Hi everyone! It’s the middle of yet another sunny, gorgeous week in Anchorage and I’m loving it. I mean, mid-60s and sunny from 5:00 am to 11:00 pm? That’s basically perfection. I want to be outside ALL THE TIME and so does the rest of the city!
Anyways, if you read my training update from Monday you’ll know that my hips/glutes are not feeling so great right now. Maybe it’s the fact that I fill every possible moment with some sort of outdoor activity or a Pilates class? I clearly need more rest days despite the fact I don’t have time because there are a million different hikes I need to do in the next few months. And since the sun is staying out longer my body is trying to adjust to that too – it’s super common for me to forget what time it is and stay up way too late because it’s still sunny out! And on top of all that, add in the fact that I’m NOT a morning person, yet my training group’s long run happens at 8:00 am and my body has no idea what’s going on or how to deal with the aftermath of running so far so early in the day. After my long morning runs, I’m not really recovering well and end up feeling terrible all day. Despite the fact that I’ve done so many long runs and early races in my life, they’re not getting any easier.
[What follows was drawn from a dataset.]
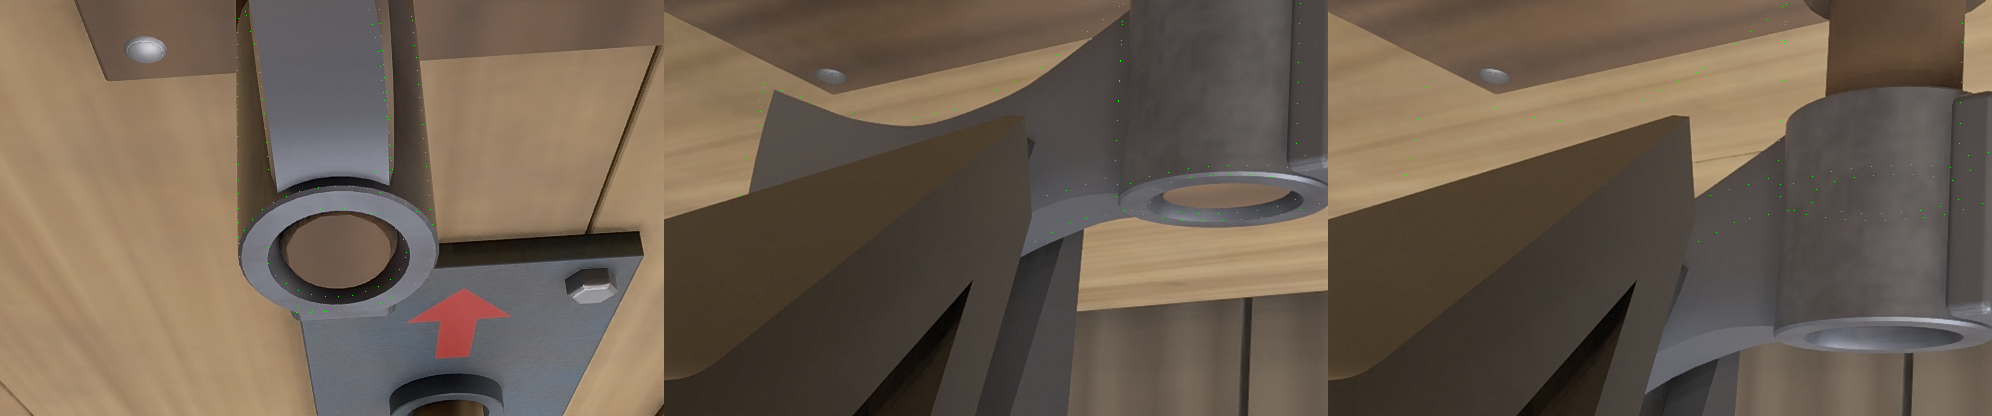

I feel like I’m doing some things right – I wake up an hour and a half before the run to drink water and eat oatmeal, I carry water and fuel with me while running and I’ve got a pretty solid routine for mid-run fueling, and I recover right away with water, pretzels (I crave salt after running), Nuun, and chocolate milk. Right after stretching, foam rolling, and showering I eat a full meal, and I keep eating/drinking regularly throughout the day. But I still end up feeling like death after a few hours, and all I want to do is nap and eat. No matter what distance I’m running in the mornings – 3 miles or 13 miles – I’m still equally exhausted by long morning runs.
I’m realizing now that I need help to get better at morning running and recovery! So I recently asked some of my fellow bloggers for some long run recovery advice, and I got the following tips:
- Christine from Run Out of the Box suggested waking up 1.5 hours before the run to eat breakfast. She eats a PB&J sandwich that she puts on her nightstand the night before, and then goes right back to bed! Even though I already eat 1.5 hours before long runs, I’m impressed by her ingenuity with eating and then going back to sleep 🙂 Every minute of sleep is precious!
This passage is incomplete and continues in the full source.